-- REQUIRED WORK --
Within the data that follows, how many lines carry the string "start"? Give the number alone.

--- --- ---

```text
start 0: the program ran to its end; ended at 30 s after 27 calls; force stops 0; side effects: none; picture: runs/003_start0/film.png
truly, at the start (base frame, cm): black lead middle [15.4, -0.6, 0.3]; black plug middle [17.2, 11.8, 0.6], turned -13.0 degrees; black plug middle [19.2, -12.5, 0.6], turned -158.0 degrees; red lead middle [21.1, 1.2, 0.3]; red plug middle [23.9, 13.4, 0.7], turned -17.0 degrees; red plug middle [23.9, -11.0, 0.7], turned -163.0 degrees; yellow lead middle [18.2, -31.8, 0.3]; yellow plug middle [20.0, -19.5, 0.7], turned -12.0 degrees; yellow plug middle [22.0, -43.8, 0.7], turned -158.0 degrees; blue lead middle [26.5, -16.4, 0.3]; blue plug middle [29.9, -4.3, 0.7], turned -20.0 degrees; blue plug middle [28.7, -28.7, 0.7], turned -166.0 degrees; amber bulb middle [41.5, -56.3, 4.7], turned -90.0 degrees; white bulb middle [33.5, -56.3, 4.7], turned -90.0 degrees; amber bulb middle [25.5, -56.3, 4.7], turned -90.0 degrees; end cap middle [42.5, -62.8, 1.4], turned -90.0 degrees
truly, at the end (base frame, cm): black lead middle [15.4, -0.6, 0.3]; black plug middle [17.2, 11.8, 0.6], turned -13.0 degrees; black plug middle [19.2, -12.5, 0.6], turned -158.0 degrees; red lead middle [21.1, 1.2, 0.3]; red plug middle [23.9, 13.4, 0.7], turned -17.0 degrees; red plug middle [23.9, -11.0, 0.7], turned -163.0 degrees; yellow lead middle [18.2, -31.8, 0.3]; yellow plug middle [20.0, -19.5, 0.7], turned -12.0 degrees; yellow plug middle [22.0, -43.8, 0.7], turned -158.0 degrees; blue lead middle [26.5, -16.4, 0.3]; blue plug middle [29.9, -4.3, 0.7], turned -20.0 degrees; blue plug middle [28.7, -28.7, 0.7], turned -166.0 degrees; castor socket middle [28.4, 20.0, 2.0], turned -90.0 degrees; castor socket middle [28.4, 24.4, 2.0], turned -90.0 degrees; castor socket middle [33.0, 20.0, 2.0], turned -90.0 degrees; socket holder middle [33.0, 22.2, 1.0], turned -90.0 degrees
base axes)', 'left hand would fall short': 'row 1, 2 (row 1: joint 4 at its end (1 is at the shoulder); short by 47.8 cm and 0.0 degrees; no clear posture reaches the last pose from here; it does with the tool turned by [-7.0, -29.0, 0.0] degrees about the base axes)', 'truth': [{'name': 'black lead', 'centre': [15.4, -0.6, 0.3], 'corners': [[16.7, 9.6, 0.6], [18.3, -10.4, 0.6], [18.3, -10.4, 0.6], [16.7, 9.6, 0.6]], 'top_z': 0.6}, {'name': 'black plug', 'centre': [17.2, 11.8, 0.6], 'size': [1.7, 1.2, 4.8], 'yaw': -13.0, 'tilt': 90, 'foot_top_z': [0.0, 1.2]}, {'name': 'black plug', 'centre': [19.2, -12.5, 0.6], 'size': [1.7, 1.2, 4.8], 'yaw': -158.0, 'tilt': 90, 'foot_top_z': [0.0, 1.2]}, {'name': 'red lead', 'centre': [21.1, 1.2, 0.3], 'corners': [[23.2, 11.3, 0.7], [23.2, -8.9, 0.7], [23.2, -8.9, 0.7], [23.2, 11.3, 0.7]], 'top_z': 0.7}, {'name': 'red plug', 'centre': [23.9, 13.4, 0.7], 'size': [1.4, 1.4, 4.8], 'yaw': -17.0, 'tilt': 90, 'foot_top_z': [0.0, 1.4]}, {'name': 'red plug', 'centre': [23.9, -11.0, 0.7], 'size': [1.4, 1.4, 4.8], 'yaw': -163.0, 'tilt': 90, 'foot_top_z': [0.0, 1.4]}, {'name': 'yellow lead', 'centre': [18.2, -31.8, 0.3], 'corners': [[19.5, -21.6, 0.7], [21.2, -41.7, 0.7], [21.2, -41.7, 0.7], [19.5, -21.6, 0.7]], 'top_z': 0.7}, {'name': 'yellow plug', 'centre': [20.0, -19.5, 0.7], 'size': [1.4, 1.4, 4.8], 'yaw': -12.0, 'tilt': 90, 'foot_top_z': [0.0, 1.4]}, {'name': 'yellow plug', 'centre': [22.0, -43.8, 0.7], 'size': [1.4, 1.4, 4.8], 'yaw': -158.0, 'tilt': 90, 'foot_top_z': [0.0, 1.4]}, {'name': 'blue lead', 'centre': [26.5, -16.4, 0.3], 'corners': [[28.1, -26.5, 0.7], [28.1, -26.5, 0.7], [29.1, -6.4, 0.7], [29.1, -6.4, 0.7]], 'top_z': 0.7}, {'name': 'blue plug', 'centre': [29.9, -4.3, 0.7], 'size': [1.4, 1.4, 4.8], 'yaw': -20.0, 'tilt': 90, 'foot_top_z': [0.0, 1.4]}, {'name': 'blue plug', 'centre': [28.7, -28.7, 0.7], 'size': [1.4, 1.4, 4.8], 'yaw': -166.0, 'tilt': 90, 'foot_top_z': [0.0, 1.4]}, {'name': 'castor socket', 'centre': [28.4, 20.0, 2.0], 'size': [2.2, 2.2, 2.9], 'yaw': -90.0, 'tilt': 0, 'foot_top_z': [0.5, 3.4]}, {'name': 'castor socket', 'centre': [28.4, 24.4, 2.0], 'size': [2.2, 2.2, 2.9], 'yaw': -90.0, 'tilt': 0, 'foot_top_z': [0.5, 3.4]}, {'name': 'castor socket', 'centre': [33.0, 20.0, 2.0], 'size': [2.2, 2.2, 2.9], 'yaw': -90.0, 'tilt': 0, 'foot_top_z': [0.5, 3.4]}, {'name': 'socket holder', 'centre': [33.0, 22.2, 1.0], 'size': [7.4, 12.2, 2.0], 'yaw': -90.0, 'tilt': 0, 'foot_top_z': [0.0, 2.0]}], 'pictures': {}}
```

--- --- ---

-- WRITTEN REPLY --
2